Its growing popularity could mean big money for New York State. Leaders in the agricultural industry are working to capitalize on a new yogurt boom. Tamara Lindstrom has more.
ITHACA, N.Y. -- A time tested product is making a comeback in the U.S.
"The marketplace has really boomed here for Greek yogurt in the last couple of years and there's certainly no sign of it slowing down," said Darrel Aubertine, NYS Department of Agriculture and Markets Commissioner. "In fact, indicators are that it could grow by 50 percent in the next few years."
"Greek yogurt is so popular because it's a new product here in the United States. It's a product that's very, very smooth and actually higher in protein than other yogurts. So people see it as an opportunity for better nutrition," said Kathryn Boor, Dean of Agriculture and Life Sciences at Cornell University.
Representatives from all sides of the industry met at Cornell University Thursday. They discussed ways to take advantage of a growing taste for yogurt and got a first look at the schools brand new dairy plant. It’s where new yogurt will soon be developed.

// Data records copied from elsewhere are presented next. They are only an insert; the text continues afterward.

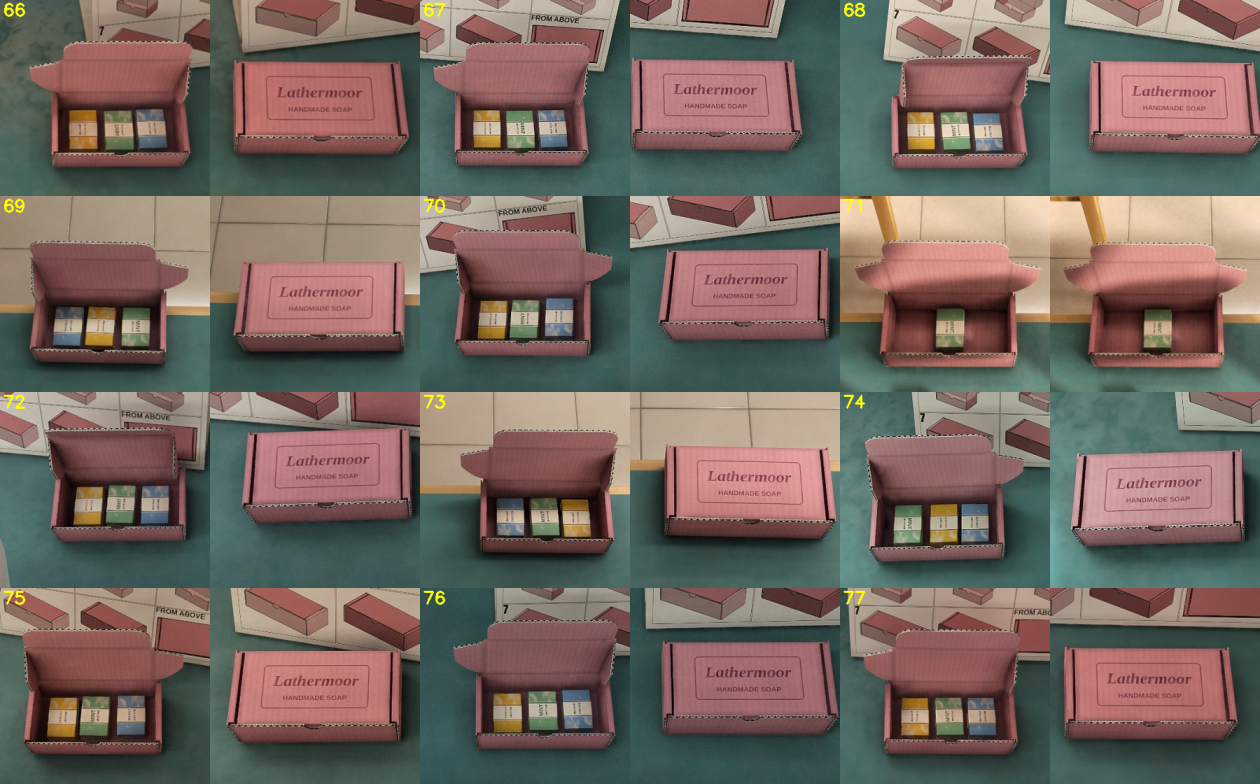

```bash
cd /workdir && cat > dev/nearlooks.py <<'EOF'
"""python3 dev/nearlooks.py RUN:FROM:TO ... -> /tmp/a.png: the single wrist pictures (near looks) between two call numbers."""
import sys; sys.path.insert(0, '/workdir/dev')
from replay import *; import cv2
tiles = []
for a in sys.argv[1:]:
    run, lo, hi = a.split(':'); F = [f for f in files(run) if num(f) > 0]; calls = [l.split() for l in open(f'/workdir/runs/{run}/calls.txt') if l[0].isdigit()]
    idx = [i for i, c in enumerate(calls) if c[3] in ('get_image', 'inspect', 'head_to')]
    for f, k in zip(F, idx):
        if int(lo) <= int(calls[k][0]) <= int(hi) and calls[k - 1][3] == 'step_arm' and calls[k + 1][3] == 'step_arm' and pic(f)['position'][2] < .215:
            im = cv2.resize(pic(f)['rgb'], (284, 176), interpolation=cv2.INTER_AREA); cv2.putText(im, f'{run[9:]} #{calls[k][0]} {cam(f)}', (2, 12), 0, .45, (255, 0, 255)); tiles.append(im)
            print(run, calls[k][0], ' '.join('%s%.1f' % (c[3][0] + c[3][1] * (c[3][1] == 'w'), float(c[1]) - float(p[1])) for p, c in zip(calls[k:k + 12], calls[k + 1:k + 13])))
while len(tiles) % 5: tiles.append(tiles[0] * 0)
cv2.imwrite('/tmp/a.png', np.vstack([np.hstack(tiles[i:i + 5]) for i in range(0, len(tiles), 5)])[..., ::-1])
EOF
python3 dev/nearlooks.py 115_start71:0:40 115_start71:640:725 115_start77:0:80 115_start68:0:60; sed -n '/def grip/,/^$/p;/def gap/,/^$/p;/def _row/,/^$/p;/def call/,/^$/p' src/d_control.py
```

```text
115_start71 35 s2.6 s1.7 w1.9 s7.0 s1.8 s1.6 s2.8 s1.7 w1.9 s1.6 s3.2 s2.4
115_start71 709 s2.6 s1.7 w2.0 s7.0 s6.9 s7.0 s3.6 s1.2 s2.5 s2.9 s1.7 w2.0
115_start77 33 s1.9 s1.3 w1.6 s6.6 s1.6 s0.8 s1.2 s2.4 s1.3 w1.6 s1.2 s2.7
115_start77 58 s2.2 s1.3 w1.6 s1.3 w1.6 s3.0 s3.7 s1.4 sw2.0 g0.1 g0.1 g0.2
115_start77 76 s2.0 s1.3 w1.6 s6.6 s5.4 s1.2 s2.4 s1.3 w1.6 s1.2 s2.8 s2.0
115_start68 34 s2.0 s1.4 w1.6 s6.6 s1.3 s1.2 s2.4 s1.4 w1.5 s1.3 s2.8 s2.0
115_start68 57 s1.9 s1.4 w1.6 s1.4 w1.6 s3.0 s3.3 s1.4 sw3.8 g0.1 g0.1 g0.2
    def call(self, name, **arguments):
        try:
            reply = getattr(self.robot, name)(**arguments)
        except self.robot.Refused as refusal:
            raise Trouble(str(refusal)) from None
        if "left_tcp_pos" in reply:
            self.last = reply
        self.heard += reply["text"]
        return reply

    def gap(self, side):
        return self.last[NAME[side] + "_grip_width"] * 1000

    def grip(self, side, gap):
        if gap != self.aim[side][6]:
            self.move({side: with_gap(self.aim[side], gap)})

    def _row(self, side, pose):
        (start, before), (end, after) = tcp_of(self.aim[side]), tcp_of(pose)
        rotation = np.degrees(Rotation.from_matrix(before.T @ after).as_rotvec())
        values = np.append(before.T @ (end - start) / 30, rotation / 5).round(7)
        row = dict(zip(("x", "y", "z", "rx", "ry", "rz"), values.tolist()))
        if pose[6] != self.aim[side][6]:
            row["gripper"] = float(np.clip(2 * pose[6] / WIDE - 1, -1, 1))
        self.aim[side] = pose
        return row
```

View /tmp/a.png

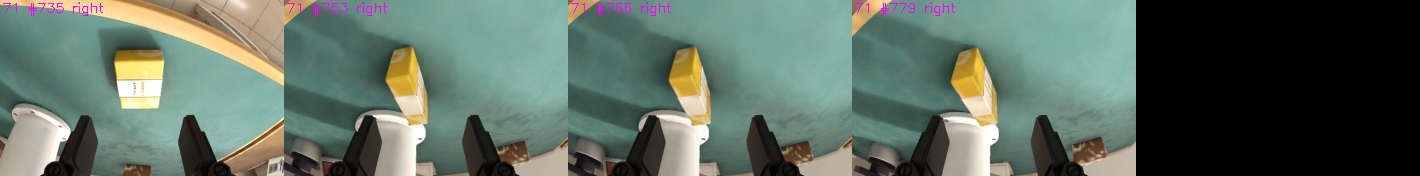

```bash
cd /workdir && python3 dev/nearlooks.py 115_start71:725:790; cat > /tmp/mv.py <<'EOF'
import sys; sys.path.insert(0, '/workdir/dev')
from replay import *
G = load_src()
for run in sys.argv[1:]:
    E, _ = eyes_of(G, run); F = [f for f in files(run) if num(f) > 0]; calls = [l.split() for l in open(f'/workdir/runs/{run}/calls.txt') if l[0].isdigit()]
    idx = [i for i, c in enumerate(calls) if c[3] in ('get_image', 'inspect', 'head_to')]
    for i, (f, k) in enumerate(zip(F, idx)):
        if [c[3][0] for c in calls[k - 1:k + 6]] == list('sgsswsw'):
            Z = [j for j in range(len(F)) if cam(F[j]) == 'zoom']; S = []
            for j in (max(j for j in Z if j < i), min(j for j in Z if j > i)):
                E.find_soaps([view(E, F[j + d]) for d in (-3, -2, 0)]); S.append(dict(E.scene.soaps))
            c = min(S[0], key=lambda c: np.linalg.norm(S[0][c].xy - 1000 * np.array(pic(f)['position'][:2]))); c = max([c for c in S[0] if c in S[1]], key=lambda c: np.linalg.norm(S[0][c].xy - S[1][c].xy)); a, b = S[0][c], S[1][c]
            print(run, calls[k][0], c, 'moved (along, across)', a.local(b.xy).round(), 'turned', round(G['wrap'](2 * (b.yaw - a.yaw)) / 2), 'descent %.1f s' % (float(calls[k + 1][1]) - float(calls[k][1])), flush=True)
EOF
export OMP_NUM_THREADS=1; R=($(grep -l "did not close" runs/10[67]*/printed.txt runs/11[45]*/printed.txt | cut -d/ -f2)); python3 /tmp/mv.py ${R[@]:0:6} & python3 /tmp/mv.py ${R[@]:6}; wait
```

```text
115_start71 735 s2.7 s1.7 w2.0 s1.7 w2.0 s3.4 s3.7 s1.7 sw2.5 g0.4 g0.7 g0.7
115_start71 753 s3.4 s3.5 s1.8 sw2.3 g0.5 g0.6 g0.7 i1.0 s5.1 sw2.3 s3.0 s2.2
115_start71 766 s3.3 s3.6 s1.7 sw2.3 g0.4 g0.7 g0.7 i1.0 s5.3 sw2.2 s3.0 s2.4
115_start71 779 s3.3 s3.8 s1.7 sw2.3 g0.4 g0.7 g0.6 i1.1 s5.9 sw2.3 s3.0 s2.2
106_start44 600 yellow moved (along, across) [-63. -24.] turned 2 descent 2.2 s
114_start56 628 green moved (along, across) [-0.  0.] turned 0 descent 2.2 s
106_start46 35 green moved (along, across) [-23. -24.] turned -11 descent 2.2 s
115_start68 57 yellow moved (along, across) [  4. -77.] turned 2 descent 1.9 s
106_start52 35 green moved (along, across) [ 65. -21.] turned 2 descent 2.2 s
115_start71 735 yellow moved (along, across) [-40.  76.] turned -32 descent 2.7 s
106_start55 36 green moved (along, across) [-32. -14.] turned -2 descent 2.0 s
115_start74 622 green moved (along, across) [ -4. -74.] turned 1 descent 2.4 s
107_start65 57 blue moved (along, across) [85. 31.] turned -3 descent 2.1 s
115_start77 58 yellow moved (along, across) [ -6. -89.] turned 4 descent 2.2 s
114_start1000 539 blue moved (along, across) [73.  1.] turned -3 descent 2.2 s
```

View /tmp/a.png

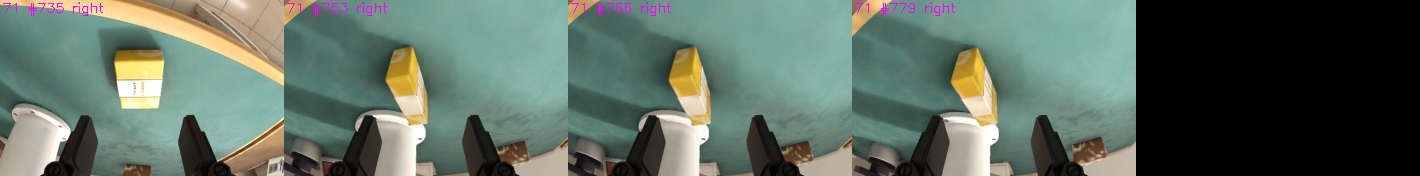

"Farmers will be advantaged with the research and the production that takes place here at Cornell," Aubertine said. "A lot of what they're doing in research based and will help grow the demand for yogurt and hopefully other products as well."
Production will begin at the new plant sometime next year. Its open design will allow students and visitors to see exactly how the products are made.
"We are opening a dairy processing plant that will have floor to ceiling windows to enable consumers to stop by and any time and see how milk moves from the farm into the final consumer product, Boor said. "We are thinking of it as developing transparency in food systems."
Administrators hope the new Stocking Hall dairy complex will become a destination for visitors, where they can pick up some knowledge and fresh dairy products as well.